Dec 16, 2011

Tue, Dec 16, 1941: Christmas candy

"Daddy took some calves to Wichita this morning.  I want to get some Christmas candy made to send to Dale.  Don't suppose he'll get to come home.  Will see you Friday Mother"
-- Postcard from my grandmother to my father, December 16, 1941.  My father was a college freshman getting ready to come home for Christmas.  His cousin Dale was a soldier, who likely wouldn't be home for Christmas.

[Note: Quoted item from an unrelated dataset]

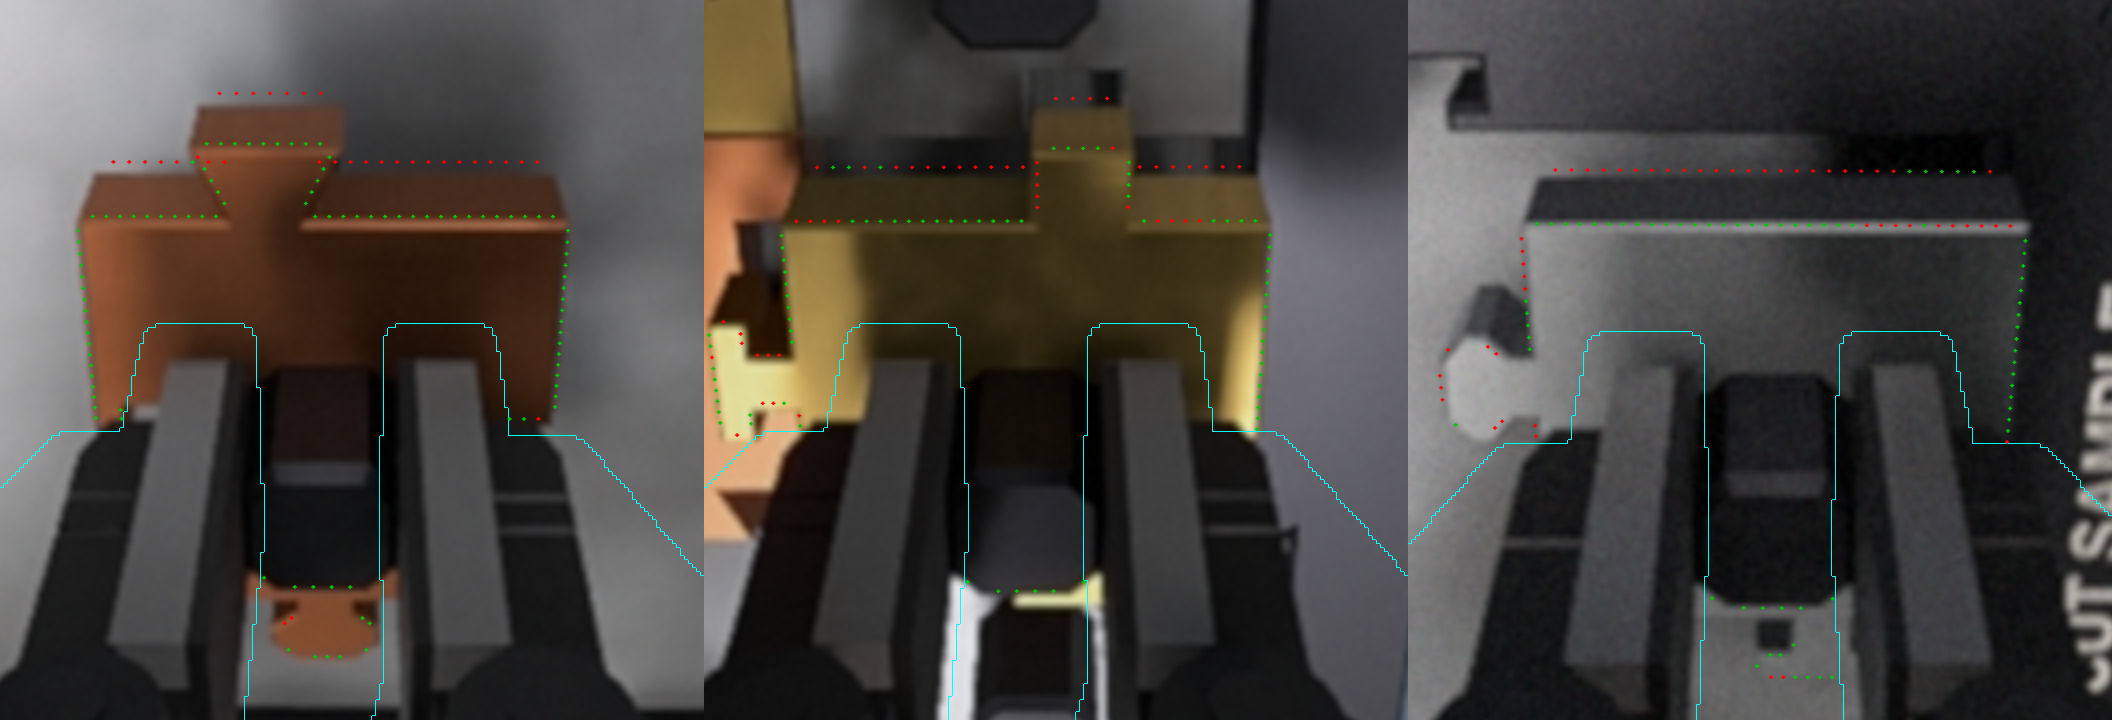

Tue, Dec 16, 1941: Uncle Sam

"Dear DeVere
"I've been intending to write and now I seem to have the time and plenty of it I'm riding the rails now.  You can probably tell that by the drifting of my printing Uncle Sam is taking me to a place where I can show how good a soldier I am. I'm a thinking he will find out... and May West too.... Mom wrote saying a few of the boys have enlisted from Southwestern. I hope they like the army as it is so vast a change from their normal ways of living. It's almost like a giant jig saw, you have to fit into all the angles then your a part of the army. The effective part."
-- Letter from Dale Sooter, age 21, on troop train, to my father, age 16, Winfield, Kans., December 16, 1941.  Dale Sooter was my father’s cousin.

Dec 15, 2011

Mon, Dec 15, 1941: some little gift (Pearl Harbor)

"I advise that you get Bill & Mrs. Sellers some little gift for Christmas."
-- Letter from my grandmother to my father, Monday, December 15, 1941.  (Mrs. Sellars ran the boarding house where my father lived and Bill was my father's roommate.)  
This quote is from the first letter my father received from home after Pearl Harbor Day and the declaration of war.  It makes no mention of these events, because my grandparents happened to be visiting my father the day Japan attacked.  My father said the following about the start of the war in his memoir: “On Sunday afternoon, December 7, 1941, the Kappa Rho basketball team, a formidable competitor in the intramural league, held practice in Stewart Gymnasium.  George Reynolds, a late arrival, brought the scarcely believable news that the Japanese had attacked Pearl Harbor.  Startling as it was practice was not interrupted; team members such as Adrian Richardson, who was to die off Normandy Beach as a naval ensign in June, 1944, scrimmaged to the end.  My parents happened to be visiting Winfield that Sunday afternoon, and were with their former pastor and his wife, Mac and Mona McNeil, now the business manager of the college. The four were glued to the car radio when they located me at the gym.  Mac listened intently, waiting for a message from Prime Minister Winston Churchill that Great Britain would join the U.S.A., a promise that was soon forthcoming.
“The following morning at 11 a.m., the boys at Sellers all gathered in my room, seated on the bed, and standing around it, to hear President Franklin D. Roosevelt’s famous message on my cheap Montgomery Ward radio.  ‘Yesterday--a day that will live in infamy--the Japanese deliberately and maliciously attacked…,’ it began, and the president’s words signaled the end of the comfortable student life of all of the boys huddled around the radio in its plastic case.  Mistaken confidence ruled, as youthful exuberance colored predictions, that Japan would be defeated ‘in three weeks with one hand tied behind us,’ or that ‘their paper cities’ would go up in smoke with the first air raid.  Secretary of the Navy Frank Knox led the way in boastfulness, but we quickly learned that a long, difficult struggle lay before us, involving every one of the boys in that room.  ‘Goodbye, I’ll see you in Yokohama!,’ exclaimed Bryce Roderick as he said farewell to us, and left for service shortly afterward.  Bill Stanley, my roommate, would fly many missions over Germany with the Army Air Corps, in the years ahead.”

Dec 4, 2011

Thu, Dec 4, 1941: homemade candy

"Dear DeVere:- Have been looking for a card from you telling about your watch & trombone. Please write. Am sending your clothes and some homemade candy.  Hope it is a kind you like.  Forgot to put your shirt in the package so will send it some other time.  The dog tore one of your shirts to pieces on wash day.  Pulled it off the line, the one Aunt Edith gave you."
-- Letter from my grandmother to my father, Thursday, December 4, 1941.